Jika kita benar-benar bisa mengkuantifikasi tantangan lingkungan dan kelembagaan yang memungkinkan orang menghargai pohon di hutan dan di perkebunan, maka kita bisa memberi rekomendasi pada pengambil kebijakan untuk memungkinkan masyarakat lokal dan politisi memetik manfaat terbaik dari pepohonan di bentang alam.

Bentang Alam Rantai Nilai Sawit terlihat sebagai salah satu komoditas perkebunan paling cepat tumbuh. Walaupun sawit berasal dari Afrika Barat, kini ditanam di Malaysia dan Indonesia dalam perkebunan skala besar sebagai komoditas global. Sebagai satu tanaman paling kontroversial saat ini, sawit juga menjadi tanaman penghasil minyak paling efisien, dengan pemasukan paling menarik bagi petani kecil. Kecepatan ekspansinya sudah terlokalkan, menghancurkan habitat unik, yang menimbulkan protes lingkungan, kata Gassner.

“Saya melakukan survei helikopter di atas Provinsi Sabah, Malaysia,” katanya. “Dan Anda tidak lihat apa-apa selain sawit sepanjang bermil-mil.”

Sementara sawit menjadi tulang punggung pertumbuhan ekonomi impresif Malaysia, sawit juga memakan korban.

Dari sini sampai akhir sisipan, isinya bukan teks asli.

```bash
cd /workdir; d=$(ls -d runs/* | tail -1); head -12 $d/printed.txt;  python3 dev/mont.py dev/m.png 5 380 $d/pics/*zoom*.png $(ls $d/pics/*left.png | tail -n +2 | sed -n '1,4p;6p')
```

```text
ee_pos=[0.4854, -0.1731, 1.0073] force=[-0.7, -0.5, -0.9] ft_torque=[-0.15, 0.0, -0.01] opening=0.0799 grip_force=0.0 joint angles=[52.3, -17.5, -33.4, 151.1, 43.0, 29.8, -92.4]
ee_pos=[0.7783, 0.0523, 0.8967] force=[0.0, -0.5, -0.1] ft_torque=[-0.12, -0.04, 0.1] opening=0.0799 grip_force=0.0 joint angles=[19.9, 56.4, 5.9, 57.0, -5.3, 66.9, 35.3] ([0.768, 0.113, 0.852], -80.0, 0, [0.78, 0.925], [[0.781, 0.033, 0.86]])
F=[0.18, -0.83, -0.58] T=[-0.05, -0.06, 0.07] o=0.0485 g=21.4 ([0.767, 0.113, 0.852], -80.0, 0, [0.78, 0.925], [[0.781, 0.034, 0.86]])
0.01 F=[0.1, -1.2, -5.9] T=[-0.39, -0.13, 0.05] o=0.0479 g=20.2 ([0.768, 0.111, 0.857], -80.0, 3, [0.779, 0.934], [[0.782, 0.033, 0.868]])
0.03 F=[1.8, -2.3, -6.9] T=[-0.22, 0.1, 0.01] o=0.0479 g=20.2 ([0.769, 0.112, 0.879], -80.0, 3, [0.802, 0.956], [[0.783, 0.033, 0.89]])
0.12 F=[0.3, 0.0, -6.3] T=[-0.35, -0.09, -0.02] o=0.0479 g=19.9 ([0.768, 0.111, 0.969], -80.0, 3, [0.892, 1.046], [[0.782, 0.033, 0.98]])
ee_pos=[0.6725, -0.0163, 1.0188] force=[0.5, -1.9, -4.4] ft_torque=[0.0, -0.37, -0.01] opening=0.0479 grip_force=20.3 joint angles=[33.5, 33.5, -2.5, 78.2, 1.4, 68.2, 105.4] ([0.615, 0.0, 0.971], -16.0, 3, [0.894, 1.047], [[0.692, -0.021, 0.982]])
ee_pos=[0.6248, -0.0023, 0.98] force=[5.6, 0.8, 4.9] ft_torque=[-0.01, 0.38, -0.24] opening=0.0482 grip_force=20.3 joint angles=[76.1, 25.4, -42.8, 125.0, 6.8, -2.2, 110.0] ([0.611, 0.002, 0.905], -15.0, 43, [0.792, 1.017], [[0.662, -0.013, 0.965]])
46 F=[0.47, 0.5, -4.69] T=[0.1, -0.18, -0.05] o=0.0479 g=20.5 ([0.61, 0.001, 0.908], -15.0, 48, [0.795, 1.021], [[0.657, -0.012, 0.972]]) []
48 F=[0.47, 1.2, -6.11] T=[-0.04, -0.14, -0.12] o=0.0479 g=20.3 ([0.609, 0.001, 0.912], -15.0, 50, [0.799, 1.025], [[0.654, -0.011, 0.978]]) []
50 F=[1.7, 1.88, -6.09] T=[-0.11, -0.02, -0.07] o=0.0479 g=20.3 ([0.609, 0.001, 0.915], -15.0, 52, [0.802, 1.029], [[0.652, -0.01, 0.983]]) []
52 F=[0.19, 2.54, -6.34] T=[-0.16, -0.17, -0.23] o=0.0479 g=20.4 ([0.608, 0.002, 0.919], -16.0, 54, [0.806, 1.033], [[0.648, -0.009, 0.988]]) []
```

Hari ini, hutan dipterokarpa dataran rendah Sabah, tempat spesies penting seperti orangutan dan badak sumatera, hanya dapat ditemukan di area terlindung; peternak tradisional kecil yang mendukung strategi keragaman penghidupan dan tulang punggung produksi pangan domestik diganti oleh tegakan monokultur sawit. Jadi kita ingin belajar dari tempat-tempat sawit mulai berkembang dalam skala masif.

Untuk alasan ini, tim penjaga bentang alam mencari bagaimana bentang alam sawit ditetapkan di Indonesia dan Malaysia dan yang baru dari Kolumbia, Peru, Kamerun dan Nigeria.

“Tujuannya,” kata Gassner, “adalah untuk melihat bagaimana pengaturan lokal di tiap bentang alam tersebut mempengaruhi rantai nilai komoditas global dan membentuk model bisnis sawit berbeda dan dampaknya pada skala bentang alam.”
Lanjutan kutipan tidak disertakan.